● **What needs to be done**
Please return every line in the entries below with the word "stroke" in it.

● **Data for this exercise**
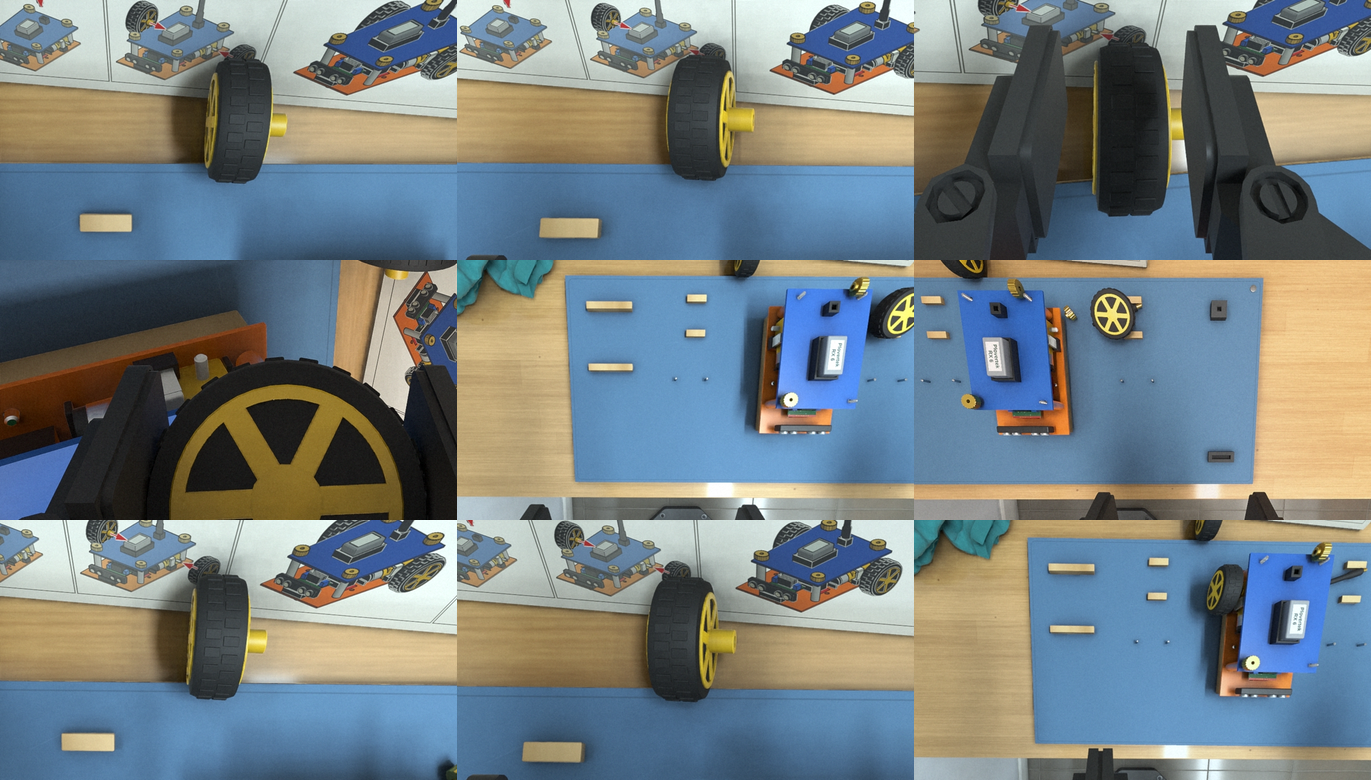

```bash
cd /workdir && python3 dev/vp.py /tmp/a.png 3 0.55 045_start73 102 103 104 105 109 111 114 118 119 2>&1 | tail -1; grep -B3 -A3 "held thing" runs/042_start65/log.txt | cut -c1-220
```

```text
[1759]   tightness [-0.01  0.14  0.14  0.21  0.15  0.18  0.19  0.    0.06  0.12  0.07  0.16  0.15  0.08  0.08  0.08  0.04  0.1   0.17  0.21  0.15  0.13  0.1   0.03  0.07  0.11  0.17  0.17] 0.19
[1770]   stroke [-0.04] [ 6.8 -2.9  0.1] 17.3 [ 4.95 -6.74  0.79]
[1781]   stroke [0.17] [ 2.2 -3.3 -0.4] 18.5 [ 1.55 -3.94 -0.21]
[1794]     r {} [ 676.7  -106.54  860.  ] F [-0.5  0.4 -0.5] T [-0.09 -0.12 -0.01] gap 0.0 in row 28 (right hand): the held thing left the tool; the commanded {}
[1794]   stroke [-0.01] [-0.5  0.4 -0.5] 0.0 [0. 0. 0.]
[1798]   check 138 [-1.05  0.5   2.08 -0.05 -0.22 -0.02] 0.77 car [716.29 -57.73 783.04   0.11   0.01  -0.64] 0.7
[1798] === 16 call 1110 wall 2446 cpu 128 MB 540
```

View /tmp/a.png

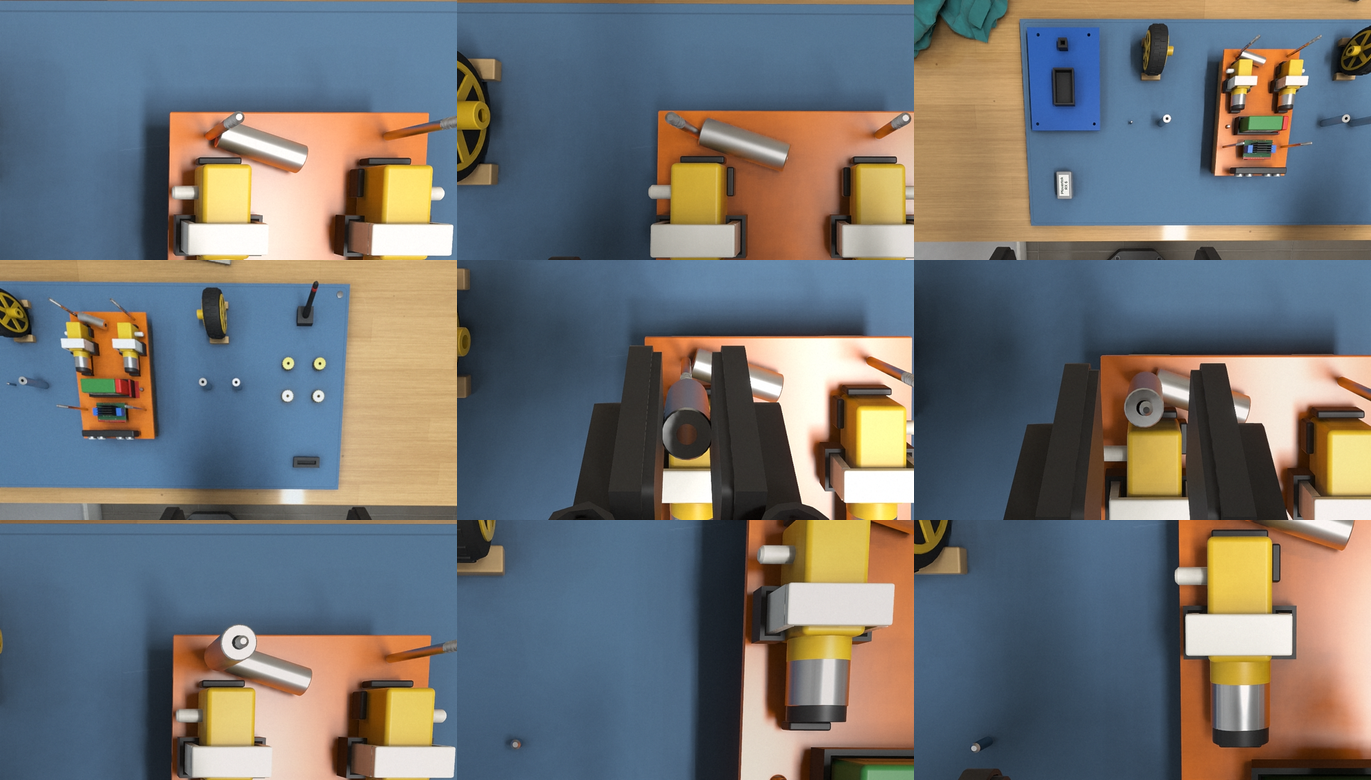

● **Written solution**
[1770]   stroke [-0.04] [ 6.8 -2.9  0.1] 17.3 [ 4.95 -6.74  0.79]
[1781]   stroke [0.17] [ 2.2 -3.3 -0.4] 18.5 [ 1.55 -3.94 -0.21]
[1794]   stroke [-0.01] [-0.5  0.4 -0.5] 0.0 [0. 0. 0.]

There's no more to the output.